Re: Ooohhhhh » karen_kay

Posted by AuntieMel on December 29, 2006, at 15:47:07

In reply to (((((auntie mel))))) » AuntieMel, posted by karen_kay on December 28, 2006, at 14:07:59

Over your knee? Could be fun.

Thanks for understanding. And I'm doing fine, considering.

 

Re: Ooohhhhh » AuntieMel

Posted by karen_kay on December 29, 2006, at 16:05:21

In reply to Re: Ooohhhhh » karen_kay, posted by AuntieMel on December 29, 2006, at 15:47:07

you reminded me a little of me when you posted that. and i understood it completely. geez, you try to liven a situation up a bit (and that can be very helpful btw. my husband and i fight all the time and sometimes in the middle of a fight i'll say something stupid and it helps. not that you said anything stupid. geez, i give up.

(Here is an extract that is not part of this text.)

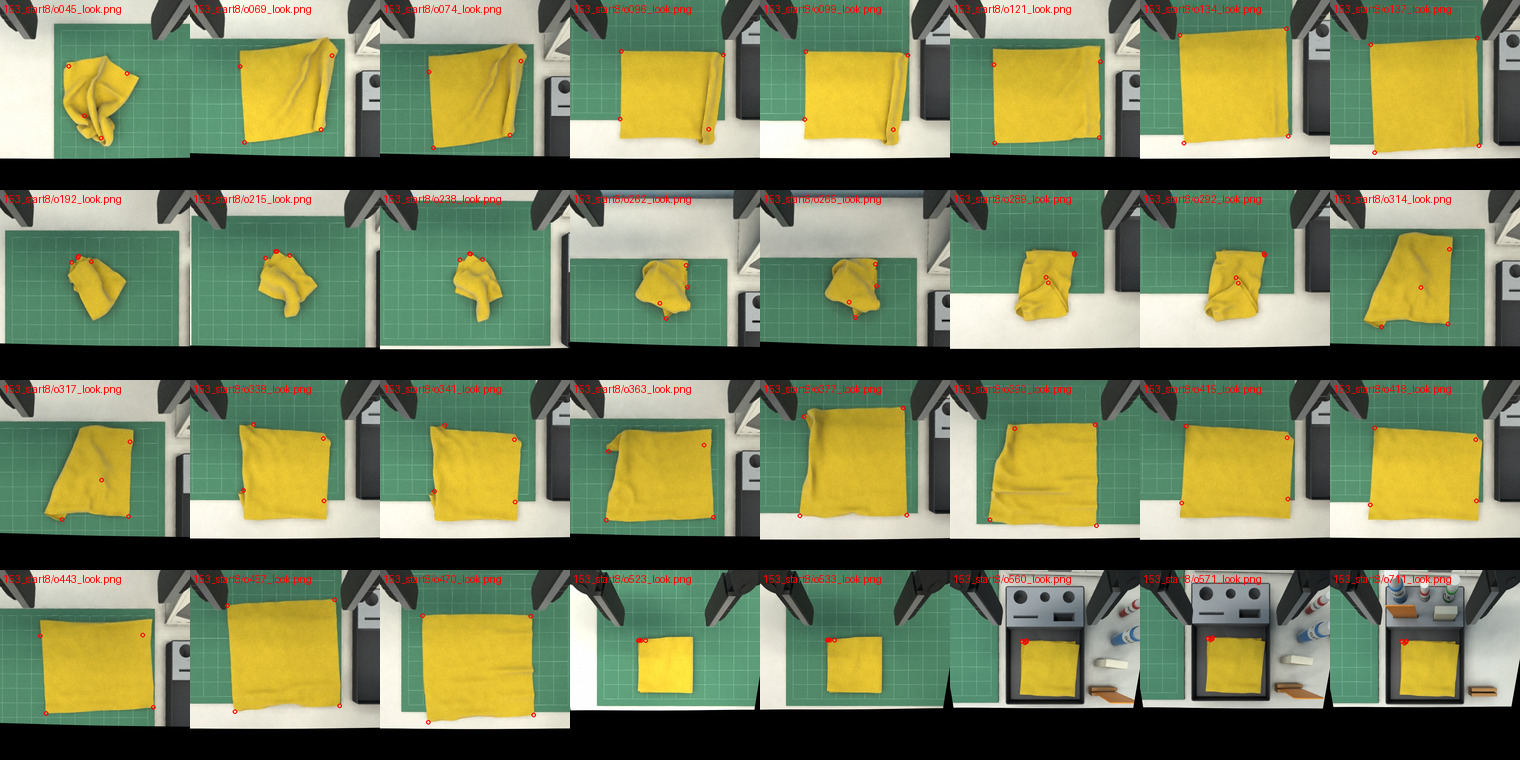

but, i felt bad for you anyway. doesn't seem fair that someone tries to help and it gets taken the wrong way completely. see, you may feel a bit better now, because everyone'll say i'm being insensitive. (grunt)

back to that spanking.....

kk

 

Re: Ooohhhhh » karen_kay

Posted by Declan on December 29, 2006, at 16:35:34

In reply to Re: Ooohhhhh » AuntieMel, posted by karen_kay on December 29, 2006, at 16:05:21

We couldn't have, like, a Spanking Board, could we?

How would it work?

 

Lou's response to aspects of kk's post

Posted by Lou Pilder on December 29, 2006, at 16:47:34

In reply to Re: Ooohhhhh » AuntieMel, posted by karen_kay on December 29, 2006, at 16:05:21

> you reminded me a little of me when you posted that. and i understood it completely. geez, you try to liven a situation up a bit (and that can be very helpful btw. my husband and i fight all the time and sometimes in the middle of a fight i'll say something stupid and it helps. not that you said anything stupid. geez, i give up.
>
> but, i felt bad for you anyway. doesn't seem fair that someone tries to help and it gets taken the wrong way completely. see, you may feel a bit better now, because everyone'll say i'm being insensitive. (grunt)
>
> back to that spanking.....
>
> kk

Friends,
It is written here,[...g*ez, you try to liven up a situation...it gets >taken the wrong way {completly}<...back to that...].
I have a different point of view to the aspects of this and could email with anyone if they like to see my perspective.